Doğu ise her zaman olduğu gibi konuya yüzeysel, siyasi derinlikten yoksun ve taktiksel bir boyutta yaklaştı. Elde edebileceği jeopolitik derinliği kavrayamadı. Sessiz ve derinden giderek Çipras’ı rahatlatacak ve cesaretlendirecek mali garantiler vermedi, veremedi!
Batı’yı birleştirecek, uyandıracak, harekete geçirecek gereksiz ve zamansız hamleler yaptı. En hassas dönemde Rusya, “Türk Akımı Doğal Gaz Projesinde” Yunanistan’ı merkez ülke yapacak söylemleri dillendirmeye başladı. Tarihi düşmanlar olan Makedonya ve Yunanistan’ın bu projede el sıkışması Batı’yı iyice kaygılandırdı.Akdeniz’deki Çin-Rus ortak deniz tatbikatı tüyleri diken diken etti!
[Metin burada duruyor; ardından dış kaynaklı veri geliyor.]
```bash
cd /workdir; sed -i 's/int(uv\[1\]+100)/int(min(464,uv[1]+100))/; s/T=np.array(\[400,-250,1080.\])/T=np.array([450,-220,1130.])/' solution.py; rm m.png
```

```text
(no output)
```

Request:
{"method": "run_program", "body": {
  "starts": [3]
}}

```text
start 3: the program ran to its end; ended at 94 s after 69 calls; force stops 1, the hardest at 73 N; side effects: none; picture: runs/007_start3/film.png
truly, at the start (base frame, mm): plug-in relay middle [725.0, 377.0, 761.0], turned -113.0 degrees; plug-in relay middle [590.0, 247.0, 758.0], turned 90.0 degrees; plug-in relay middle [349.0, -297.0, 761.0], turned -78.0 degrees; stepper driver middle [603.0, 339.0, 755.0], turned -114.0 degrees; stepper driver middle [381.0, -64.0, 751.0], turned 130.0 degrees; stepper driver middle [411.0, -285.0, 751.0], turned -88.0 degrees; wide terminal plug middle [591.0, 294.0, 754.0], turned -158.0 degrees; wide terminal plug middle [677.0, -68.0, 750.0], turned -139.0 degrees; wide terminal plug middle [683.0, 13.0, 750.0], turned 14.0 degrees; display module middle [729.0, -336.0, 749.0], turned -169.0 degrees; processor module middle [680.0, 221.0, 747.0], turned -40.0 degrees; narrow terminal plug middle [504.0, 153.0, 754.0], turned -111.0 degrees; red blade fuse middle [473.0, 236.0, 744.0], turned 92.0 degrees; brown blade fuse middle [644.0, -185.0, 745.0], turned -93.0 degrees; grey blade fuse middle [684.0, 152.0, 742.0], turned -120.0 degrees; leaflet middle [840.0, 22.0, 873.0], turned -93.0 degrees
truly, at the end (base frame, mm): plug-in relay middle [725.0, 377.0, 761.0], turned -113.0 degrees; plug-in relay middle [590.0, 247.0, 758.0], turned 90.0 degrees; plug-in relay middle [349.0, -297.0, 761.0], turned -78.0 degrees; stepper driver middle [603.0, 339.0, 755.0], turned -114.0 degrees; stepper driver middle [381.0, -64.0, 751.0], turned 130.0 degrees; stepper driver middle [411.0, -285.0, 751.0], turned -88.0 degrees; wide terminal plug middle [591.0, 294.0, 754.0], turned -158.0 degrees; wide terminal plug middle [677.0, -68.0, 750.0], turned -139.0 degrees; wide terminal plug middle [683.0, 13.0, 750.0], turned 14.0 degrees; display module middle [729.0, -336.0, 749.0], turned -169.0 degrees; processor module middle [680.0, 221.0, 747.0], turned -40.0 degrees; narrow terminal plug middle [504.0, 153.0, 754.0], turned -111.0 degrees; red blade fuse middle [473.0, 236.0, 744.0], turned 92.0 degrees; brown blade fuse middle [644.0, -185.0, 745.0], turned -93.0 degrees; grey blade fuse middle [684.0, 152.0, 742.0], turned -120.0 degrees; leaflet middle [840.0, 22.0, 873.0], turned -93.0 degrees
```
Balkanlarda Slav birliği, Ortodoks dayanışması gibi temalar ortaya çıkınca, Batı bütün gücü ile yüklenerek Yunanistan’ı hizaya soktu.
Nereden bakarsanız bakın, finans kapital ve silah sanayinin dikte ettiği ekonomik düzen, artık doğal olarak beslenemiyor. Birçok ülkeye serum takılıyor. Hem ülkelerin içinde hem de ülkeler arasındaki zengin-fakir makası giderek açıklıyor… Nereye kadar!